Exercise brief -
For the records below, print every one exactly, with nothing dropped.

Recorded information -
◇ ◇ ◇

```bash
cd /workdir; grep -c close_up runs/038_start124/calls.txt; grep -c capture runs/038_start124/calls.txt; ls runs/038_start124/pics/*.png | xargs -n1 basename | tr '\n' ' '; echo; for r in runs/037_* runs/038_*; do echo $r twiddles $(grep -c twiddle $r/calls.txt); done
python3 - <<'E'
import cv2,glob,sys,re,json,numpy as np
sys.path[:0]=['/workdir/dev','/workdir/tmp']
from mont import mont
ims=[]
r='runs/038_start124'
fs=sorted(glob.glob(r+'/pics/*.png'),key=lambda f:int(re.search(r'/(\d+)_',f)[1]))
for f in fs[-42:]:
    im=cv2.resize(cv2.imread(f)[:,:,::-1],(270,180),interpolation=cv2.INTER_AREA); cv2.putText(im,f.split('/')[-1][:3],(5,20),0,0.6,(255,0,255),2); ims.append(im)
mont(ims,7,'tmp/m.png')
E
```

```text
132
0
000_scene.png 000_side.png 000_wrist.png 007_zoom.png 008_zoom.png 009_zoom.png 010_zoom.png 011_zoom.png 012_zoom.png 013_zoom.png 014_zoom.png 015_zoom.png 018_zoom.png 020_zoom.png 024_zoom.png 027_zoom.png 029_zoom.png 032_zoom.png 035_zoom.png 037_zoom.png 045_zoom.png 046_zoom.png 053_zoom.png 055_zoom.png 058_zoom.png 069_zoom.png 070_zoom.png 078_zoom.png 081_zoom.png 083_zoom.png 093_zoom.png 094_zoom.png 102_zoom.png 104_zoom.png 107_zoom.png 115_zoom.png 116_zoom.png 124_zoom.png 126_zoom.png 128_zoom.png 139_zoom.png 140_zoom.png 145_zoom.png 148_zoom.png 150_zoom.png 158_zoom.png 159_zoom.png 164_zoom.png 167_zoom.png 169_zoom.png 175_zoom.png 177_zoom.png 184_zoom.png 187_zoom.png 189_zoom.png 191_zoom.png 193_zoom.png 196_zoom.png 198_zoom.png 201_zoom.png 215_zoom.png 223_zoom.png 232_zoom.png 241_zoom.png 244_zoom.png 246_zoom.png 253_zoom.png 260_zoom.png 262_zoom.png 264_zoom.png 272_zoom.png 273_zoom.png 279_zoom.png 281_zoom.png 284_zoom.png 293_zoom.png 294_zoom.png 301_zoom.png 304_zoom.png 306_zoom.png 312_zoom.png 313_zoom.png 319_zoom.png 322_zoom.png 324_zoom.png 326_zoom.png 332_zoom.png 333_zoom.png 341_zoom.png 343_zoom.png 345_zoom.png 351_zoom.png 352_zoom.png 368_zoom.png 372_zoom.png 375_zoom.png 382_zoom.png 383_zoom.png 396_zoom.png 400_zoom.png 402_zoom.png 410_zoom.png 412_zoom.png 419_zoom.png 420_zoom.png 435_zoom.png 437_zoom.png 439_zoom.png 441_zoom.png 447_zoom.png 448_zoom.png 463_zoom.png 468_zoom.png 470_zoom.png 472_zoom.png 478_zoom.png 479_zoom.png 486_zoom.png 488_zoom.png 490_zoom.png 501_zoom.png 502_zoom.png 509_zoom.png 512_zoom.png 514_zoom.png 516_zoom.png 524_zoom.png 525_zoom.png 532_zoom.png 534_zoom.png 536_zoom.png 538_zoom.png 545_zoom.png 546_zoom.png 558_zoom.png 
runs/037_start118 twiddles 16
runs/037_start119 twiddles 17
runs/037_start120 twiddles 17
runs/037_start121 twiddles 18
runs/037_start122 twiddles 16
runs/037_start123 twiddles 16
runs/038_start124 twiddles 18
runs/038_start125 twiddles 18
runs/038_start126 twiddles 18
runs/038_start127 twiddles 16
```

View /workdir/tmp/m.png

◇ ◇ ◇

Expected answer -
```bash
cd /workdir; grep -c close_up runs/038_start124/calls.txt; grep -c capture runs/038_start124/calls.txt; ls runs/038_start124/pics/*.png | xargs -n1 basename | tr '\n' ' '; echo; for r in runs/037_* runs/038_*; do echo $r twiddles $(grep -c twiddle $r/calls.txt); done
python3 - <<'E'
import cv2,glob,sys,re,json,numpy as np
sys.path[:0]=['/workdir/dev','/workdir/tmp']
from mont import mont
ims=[]
r='runs/038_start124'
fs=sorted(glob.glob(r+'/pics/*.png'),key=lambda f:int(re.search(r'/(\d+)_',f)[1]))
for f in fs[-42:]:
    im=cv2.resize(cv2.imread(f)[:,:,::-1],(270,180),interpolation=cv2.INTER_AREA); cv2.putText(im,f.split('/')[-1][:3],(5,20),0,0.6,(255,0,255),2); ims.append(im)
mont(ims,7,'tmp/m.png')
E
```

```text
132
0
000_scene.png 000_side.png 000_wrist.png 007_zoom.png 008_zoom.png 009_zoom.png 010_zoom.png 011_zoom.png 012_zoom.png 013_zoom.png 014_zoom.png 015_zoom.png 018_zoom.png 020_zoom.png 024_zoom.png 027_zoom.png 029_zoom.png 032_zoom.png 035_zoom.png 037_zoom.png 045_zoom.png 046_zoom.png 053_zoom.png 055_zoom.png 058_zoom.png 069_zoom.png 070_zoom.png 078_zoom.png 081_zoom.png 083_zoom.png 093_zoom.png 094_zoom.png 102_zoom.png 104_zoom.png 107_zoom.png 115_zoom.png 116_zoom.png 124_zoom.png 126_zoom.png 128_zoom.png 139_zoom.png 140_zoom.png 145_zoom.png 148_zoom.png 150_zoom.png 158_zoom.png 159_zoom.png 164_zoom.png 167_zoom.png 169_zoom.png 175_zoom.png 177_zoom.png 184_zoom.png 187_zoom.png 189_zoom.png 191_zoom.png 193_zoom.png 196_zoom.png 198_zoom.png 201_zoom.png 215_zoom.png 223_zoom.png 232_zoom.png 241_zoom.png 244_zoom.png 246_zoom.png 253_zoom.png 260_zoom.png 262_zoom.png 264_zoom.png 272_zoom.png 273_zoom.png 279_zoom.png 281_zoom.png 284_zoom.png 293_zoom.png 294_zoom.png 301_zoom.png 304_zoom.png 306_zoom.png 312_zoom.png 313_zoom.png 319_zoom.png 322_zoom.png 324_zoom.png 326_zoom.png 332_zoom.png 333_zoom.png 341_zoom.png 343_zoom.png 345_zoom.png 351_zoom.png 352_zoom.png 368_zoom.png 372_zoom.png 375_zoom.png 382_zoom.png 383_zoom.png 396_zoom.png 400_zoom.png 402_zoom.png 410_zoom.png 412_zoom.png 419_zoom.png 420_zoom.png 435_zoom.png 437_zoom.png 439_zoom.png 441_zoom.png 447_zoom.png 448_zoom.png 463_zoom.png 468_zoom.png 470_zoom.png 472_zoom.png 478_zoom.png 479_zoom.png 486_zoom.png 488_zoom.png 490_zoom.png 501_zoom.png 502_zoom.png 509_zoom.png 512_zoom.png 514_zoom.png 516_zoom.png 524_zoom.png 525_zoom.png 532_zoom.png 534_zoom.png 536_zoom.png 538_zoom.png 545_zoom.png 546_zoom.png 558_zoom.png 
runs/037_start118 twiddles 16
runs/037_start119 twiddles 17
runs/037_start120 twiddles 17
runs/037_start121 twiddles 18
runs/037_start122 twiddles 16
runs/037_start123 twiddles 16
runs/038_start124 twiddles 18
runs/038_start125 twiddles 18
runs/038_start126 twiddles 18
runs/038_start127 twiddles 16
```

View /workdir/tmp/m.png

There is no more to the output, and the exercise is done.